Validation & Reporting

  • ETSI TS 119 102-2 – Signature Validation Reports (XAdES, PAdES, etc.)

    Provides machine-readable validation status and diagnostics.


NIST (National Institute of Standards and Technology)

NIST defines cryptographic standards for secure digital signatures and key management, widely adopted in both federal and international domains.


Post-Quantum Cryptography

  • FIPS 204 – ML-DSA (Module-Lattice-Based Digital Signature Algorithm)

    Post-quantum secure signature algorithm used in our Cloud HSM configurations.


Traditional Standards (Referenced Where Applicable)

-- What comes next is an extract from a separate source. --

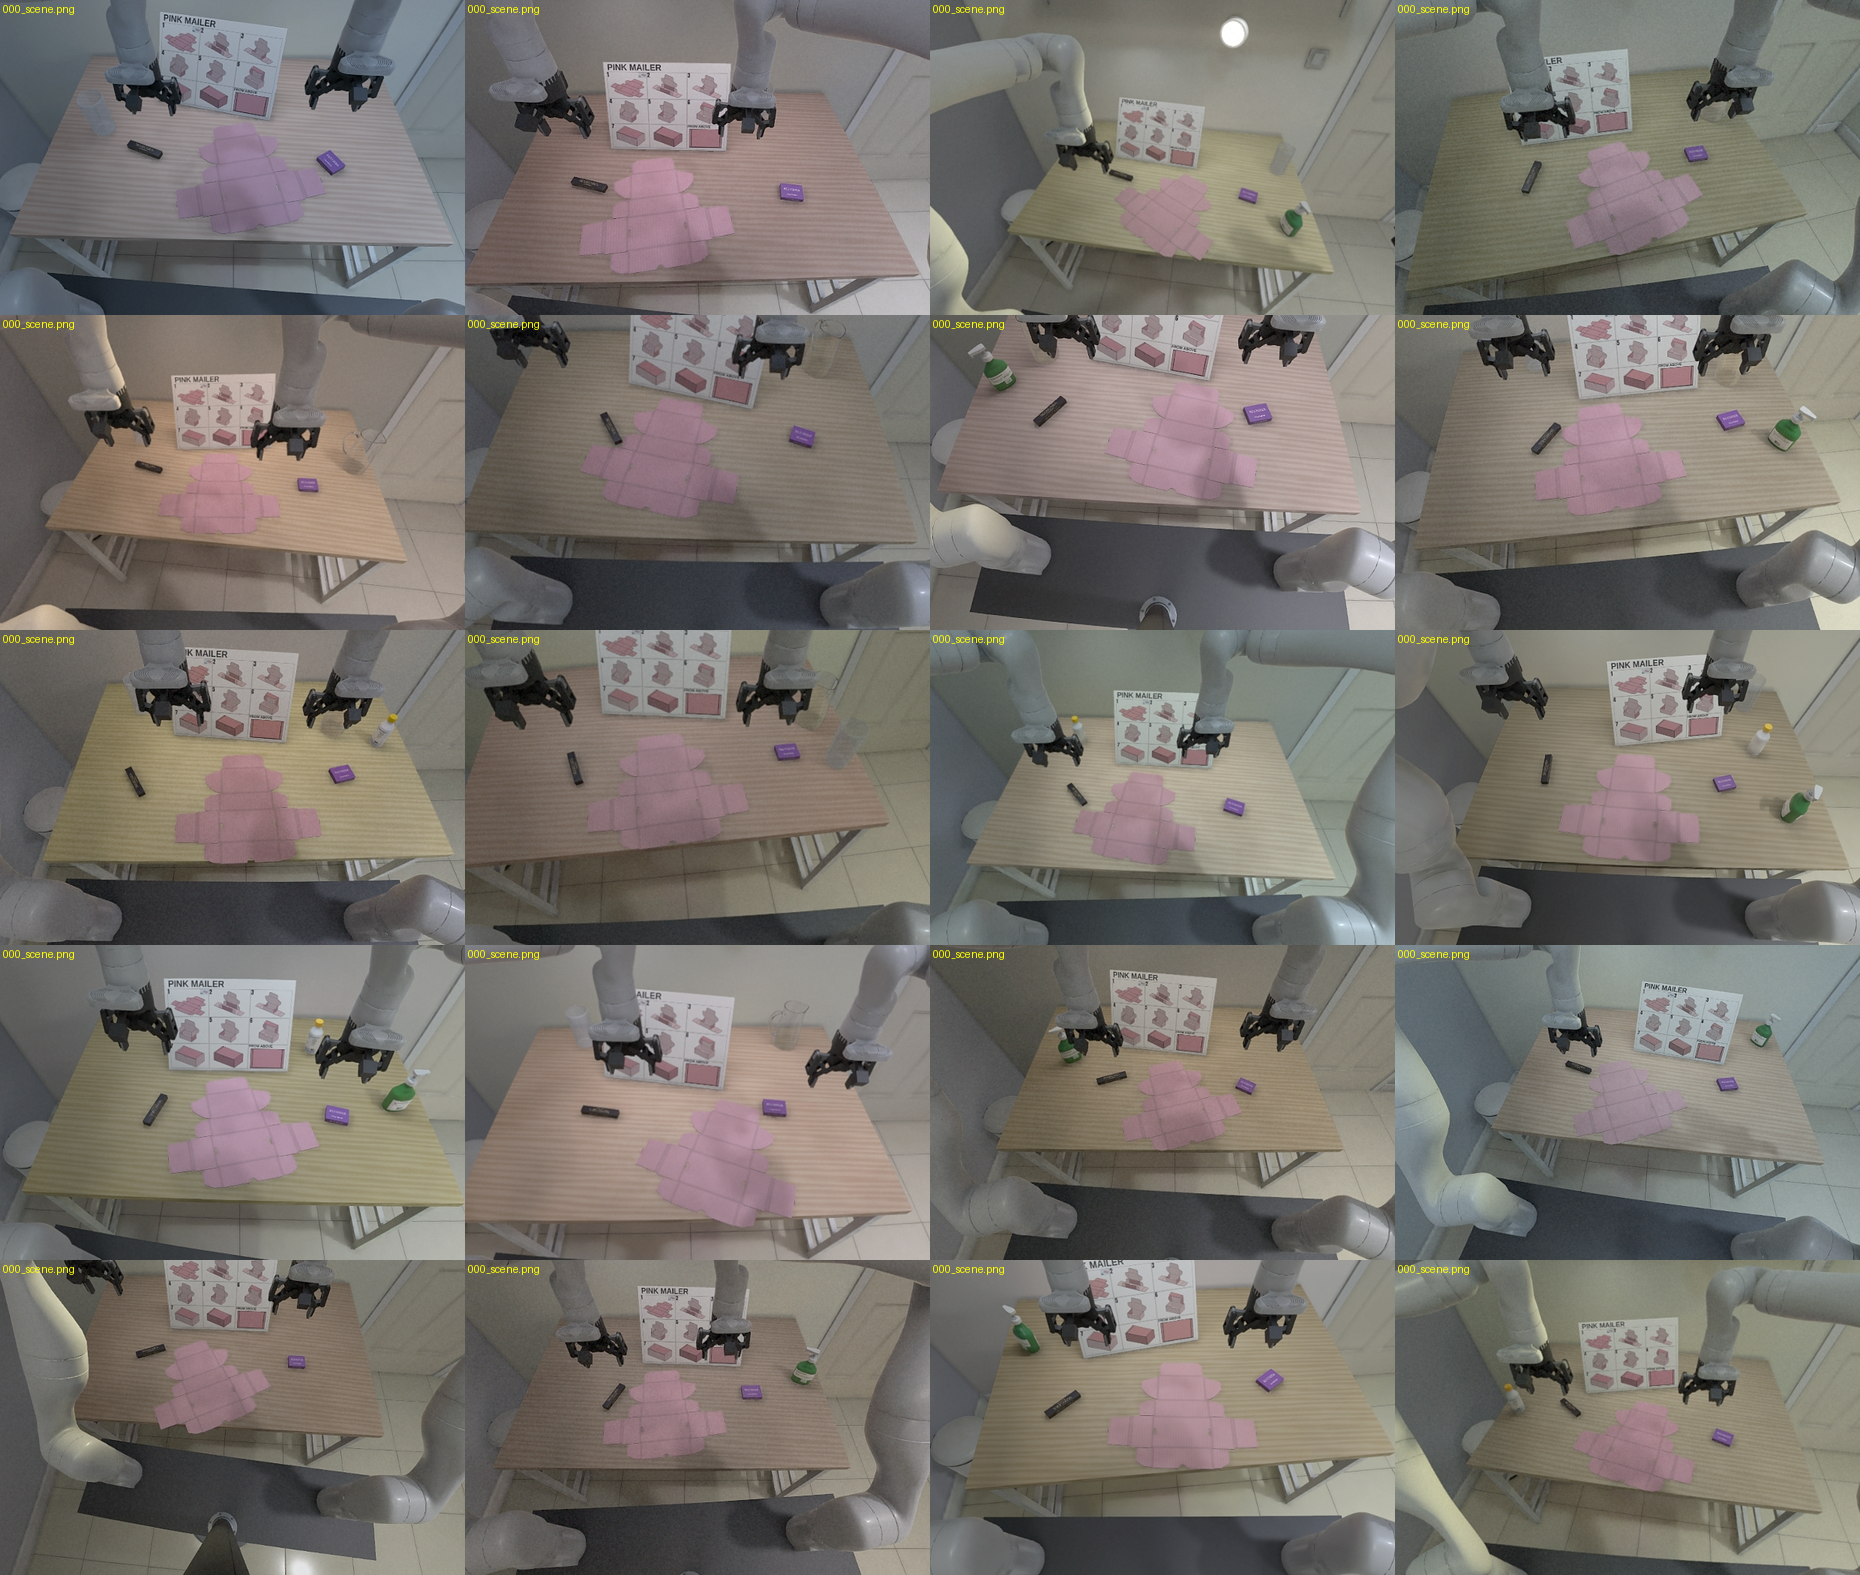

  • FIPS 140-2 / 140-3 – Hardware cryptographic module validation

  • FIPS 186-5 – Digital Signature Standard (covers RSA, DSA, ECDSA)

  • SP 800-57 / SP 800-131A – Key management, cryptoperiods, algorithm transition guidelines


Why These Standards Matter

  1. Compliance with CBJ Requirements – Both ETSI eIDAS and NIST standards are explicitly referenced in the CBJ Digital Signature Challenge.

  2. Legal Validity – ETSI ensures signatures hold weight across EU and affiliated jurisdictions.

  3. Security Future-Proofing – FIPS 204 aligns with post-quantum strategy.

  4. Technical Interoperability – Systems that use these standards are compatible across regulated financial infrastructures.